In general, ordinary entrepreneurs face tight funding in their initial stages; the rich second-generations have high self-esteem and rarely consider the source of funds. To gain support from both the company and public, they developed projects that were both massive and luxurious, often with excessively grand expectations of return on investment. When the market reversed, many projects were hard to achieve profitability. 

 

Rich second-generation investors face similar situations. Their parents amassed wealth through property speculation; their next generation took over the business or established new investment companies, also focusing on speculation. The rich second-generation normally possesses property portfolios worth billions or even tens of billions of dollars. If the existing portfolio is will-managed, it could generate hundreds of millions in rental income annually.
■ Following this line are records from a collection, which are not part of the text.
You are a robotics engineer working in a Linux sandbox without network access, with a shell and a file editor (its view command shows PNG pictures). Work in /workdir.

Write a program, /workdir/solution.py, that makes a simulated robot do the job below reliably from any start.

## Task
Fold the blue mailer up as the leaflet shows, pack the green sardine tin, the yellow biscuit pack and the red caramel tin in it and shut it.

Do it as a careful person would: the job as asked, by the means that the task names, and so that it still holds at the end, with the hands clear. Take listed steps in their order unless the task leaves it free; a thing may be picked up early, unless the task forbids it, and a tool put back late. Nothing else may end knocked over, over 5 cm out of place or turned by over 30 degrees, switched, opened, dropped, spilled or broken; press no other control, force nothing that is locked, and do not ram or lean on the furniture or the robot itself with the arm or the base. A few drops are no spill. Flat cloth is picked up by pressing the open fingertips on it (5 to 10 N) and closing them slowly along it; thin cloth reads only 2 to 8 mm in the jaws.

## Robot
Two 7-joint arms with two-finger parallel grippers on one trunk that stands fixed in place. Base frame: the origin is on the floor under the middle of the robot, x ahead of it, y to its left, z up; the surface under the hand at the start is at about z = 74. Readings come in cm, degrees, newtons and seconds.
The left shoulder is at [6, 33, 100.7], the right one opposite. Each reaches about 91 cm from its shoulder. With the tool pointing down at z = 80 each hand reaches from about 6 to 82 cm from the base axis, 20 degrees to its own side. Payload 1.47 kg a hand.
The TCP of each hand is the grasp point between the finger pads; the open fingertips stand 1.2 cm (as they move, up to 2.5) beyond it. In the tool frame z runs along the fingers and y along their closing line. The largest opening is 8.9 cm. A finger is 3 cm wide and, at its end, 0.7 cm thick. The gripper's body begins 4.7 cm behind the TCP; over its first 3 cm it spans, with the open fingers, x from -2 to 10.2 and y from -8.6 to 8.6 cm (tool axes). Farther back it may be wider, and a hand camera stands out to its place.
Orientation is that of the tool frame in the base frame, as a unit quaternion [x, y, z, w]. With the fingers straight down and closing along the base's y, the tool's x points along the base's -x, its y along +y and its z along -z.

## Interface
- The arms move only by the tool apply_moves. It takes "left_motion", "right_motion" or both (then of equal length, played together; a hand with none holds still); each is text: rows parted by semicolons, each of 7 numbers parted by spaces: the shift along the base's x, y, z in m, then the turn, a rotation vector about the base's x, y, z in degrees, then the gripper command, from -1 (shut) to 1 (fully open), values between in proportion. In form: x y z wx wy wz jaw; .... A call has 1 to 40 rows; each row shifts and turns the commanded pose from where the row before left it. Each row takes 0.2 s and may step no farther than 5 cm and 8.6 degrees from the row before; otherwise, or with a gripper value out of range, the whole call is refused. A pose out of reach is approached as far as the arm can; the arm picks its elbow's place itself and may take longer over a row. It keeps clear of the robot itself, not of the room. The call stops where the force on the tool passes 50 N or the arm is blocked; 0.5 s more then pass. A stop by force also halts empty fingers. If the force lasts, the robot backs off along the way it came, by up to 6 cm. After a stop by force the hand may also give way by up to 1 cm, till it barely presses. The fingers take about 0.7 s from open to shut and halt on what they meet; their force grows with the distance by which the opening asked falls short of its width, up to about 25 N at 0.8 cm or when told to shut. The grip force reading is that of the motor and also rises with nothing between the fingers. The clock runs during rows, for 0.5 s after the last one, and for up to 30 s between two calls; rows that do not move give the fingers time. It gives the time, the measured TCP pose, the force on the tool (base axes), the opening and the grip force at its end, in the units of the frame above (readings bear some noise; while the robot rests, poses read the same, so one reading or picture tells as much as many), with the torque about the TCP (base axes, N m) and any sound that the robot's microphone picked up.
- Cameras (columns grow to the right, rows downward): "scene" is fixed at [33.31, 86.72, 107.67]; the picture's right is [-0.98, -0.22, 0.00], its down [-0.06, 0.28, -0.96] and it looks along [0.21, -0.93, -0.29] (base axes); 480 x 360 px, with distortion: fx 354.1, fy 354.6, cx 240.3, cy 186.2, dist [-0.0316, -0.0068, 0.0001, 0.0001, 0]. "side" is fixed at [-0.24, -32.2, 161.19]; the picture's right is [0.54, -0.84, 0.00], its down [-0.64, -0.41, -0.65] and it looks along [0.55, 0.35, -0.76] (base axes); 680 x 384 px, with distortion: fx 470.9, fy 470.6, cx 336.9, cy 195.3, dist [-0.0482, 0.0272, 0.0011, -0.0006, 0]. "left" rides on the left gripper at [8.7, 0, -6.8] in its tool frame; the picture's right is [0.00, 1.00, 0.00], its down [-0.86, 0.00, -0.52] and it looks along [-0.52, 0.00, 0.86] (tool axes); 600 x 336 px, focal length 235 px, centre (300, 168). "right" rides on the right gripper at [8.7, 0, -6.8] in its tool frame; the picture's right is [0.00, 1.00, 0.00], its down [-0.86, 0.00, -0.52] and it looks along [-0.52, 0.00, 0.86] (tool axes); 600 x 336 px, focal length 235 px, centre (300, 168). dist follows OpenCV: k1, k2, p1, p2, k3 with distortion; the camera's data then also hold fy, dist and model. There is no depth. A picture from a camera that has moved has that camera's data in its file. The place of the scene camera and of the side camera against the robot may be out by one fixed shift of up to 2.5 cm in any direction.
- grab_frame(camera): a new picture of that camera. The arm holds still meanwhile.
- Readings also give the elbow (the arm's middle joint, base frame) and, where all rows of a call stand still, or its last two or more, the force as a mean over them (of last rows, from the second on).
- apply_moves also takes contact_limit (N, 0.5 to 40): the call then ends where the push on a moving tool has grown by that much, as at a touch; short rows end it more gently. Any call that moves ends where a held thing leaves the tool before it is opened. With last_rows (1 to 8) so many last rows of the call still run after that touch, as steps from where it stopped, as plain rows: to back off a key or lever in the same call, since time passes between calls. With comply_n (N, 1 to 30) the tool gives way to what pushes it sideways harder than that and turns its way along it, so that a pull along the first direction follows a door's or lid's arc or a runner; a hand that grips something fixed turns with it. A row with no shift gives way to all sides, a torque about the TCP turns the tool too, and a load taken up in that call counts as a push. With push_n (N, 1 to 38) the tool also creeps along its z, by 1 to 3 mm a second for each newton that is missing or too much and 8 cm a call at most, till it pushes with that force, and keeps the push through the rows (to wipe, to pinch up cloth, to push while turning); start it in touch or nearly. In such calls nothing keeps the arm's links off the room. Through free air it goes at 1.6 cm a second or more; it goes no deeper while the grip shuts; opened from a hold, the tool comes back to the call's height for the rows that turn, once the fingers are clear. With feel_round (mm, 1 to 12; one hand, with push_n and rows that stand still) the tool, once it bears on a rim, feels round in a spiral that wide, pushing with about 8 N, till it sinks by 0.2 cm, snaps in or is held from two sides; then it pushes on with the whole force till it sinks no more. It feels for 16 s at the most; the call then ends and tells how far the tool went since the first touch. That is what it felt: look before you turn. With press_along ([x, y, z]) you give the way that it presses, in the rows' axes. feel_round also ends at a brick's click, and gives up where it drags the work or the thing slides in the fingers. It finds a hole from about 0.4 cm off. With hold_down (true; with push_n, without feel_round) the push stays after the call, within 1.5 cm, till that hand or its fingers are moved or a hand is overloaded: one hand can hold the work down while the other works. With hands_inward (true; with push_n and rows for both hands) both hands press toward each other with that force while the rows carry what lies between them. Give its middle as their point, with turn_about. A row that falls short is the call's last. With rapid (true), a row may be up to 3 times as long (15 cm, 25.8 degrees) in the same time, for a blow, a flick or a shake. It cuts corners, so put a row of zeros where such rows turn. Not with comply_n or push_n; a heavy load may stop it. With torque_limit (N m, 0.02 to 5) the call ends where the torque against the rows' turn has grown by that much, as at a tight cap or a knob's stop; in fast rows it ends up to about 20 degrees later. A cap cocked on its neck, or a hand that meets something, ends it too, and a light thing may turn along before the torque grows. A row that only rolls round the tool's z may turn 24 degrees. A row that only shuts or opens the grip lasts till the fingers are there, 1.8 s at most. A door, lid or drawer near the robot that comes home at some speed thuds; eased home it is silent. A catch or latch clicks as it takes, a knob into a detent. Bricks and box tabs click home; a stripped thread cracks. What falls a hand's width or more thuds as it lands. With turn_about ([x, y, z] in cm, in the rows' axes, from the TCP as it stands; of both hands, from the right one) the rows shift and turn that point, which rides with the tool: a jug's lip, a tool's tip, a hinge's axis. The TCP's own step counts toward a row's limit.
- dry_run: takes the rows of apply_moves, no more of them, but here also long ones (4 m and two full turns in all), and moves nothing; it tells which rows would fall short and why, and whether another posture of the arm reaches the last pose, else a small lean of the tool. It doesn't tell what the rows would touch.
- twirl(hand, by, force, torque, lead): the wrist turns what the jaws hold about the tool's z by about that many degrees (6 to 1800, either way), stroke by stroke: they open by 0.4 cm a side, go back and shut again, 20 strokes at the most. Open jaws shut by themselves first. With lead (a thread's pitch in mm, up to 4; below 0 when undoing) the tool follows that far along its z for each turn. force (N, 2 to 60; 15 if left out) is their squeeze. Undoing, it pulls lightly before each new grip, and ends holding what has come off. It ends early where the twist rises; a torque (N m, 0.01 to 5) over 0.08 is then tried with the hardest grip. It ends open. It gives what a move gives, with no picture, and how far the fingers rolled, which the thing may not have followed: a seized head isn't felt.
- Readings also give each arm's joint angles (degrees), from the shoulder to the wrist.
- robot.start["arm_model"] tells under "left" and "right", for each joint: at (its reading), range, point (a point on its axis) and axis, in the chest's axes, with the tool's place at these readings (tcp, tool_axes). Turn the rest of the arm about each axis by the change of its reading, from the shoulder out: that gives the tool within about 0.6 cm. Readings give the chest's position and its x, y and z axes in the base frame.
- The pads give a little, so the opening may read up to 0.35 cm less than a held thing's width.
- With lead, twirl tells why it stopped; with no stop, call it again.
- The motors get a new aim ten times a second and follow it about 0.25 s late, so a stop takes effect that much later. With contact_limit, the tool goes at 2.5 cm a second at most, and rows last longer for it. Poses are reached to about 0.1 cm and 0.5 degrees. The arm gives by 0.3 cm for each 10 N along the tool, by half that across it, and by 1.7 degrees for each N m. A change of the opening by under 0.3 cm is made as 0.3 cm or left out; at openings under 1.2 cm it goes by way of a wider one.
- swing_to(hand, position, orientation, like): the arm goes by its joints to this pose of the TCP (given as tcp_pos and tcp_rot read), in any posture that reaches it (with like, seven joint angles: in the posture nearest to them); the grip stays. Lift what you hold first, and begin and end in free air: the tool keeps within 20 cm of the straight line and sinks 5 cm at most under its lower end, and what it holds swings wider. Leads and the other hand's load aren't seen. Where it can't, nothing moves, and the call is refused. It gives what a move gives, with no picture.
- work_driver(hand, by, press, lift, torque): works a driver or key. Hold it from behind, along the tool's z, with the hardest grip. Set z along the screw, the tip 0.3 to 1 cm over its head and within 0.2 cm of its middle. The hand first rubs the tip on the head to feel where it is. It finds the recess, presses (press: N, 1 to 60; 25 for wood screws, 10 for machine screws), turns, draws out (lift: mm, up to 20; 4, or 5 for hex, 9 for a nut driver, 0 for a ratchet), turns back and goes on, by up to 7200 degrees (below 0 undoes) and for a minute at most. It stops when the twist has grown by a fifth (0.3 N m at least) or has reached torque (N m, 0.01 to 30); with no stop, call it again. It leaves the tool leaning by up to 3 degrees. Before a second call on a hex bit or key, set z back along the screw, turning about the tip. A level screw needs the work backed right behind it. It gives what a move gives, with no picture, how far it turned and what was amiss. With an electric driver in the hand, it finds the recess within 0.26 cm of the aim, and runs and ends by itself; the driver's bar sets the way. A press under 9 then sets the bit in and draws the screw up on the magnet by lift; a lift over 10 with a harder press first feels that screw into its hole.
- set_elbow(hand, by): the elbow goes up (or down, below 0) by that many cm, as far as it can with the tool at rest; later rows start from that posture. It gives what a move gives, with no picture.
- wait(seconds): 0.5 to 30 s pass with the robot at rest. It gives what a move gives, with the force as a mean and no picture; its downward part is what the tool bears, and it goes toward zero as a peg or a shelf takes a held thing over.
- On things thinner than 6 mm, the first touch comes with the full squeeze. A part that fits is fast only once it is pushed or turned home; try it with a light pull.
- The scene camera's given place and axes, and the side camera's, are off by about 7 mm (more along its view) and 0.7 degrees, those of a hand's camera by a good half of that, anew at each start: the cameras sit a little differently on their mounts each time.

However, they found managing rental properties too troublesome, preferring to leave them vacant and waited for a decent price to sell rather than actively renting them out. To expand their investment portfolio, they continued to invest in properties through remortgages. As the market turned against them, both property rent and sales volume suffered heavy losses. Unless the market suddenly improves, the investment companies controlled by these rich second-generation are bound to face bankruptcy. 

 

The rich second-generation in the real estate agency business was low-key and unambitious. They did not push for huge investments and were happy to support their parents' businesses during this property market downturn. Their semi-laid-back work attitude steered the companies to weather the storm safely.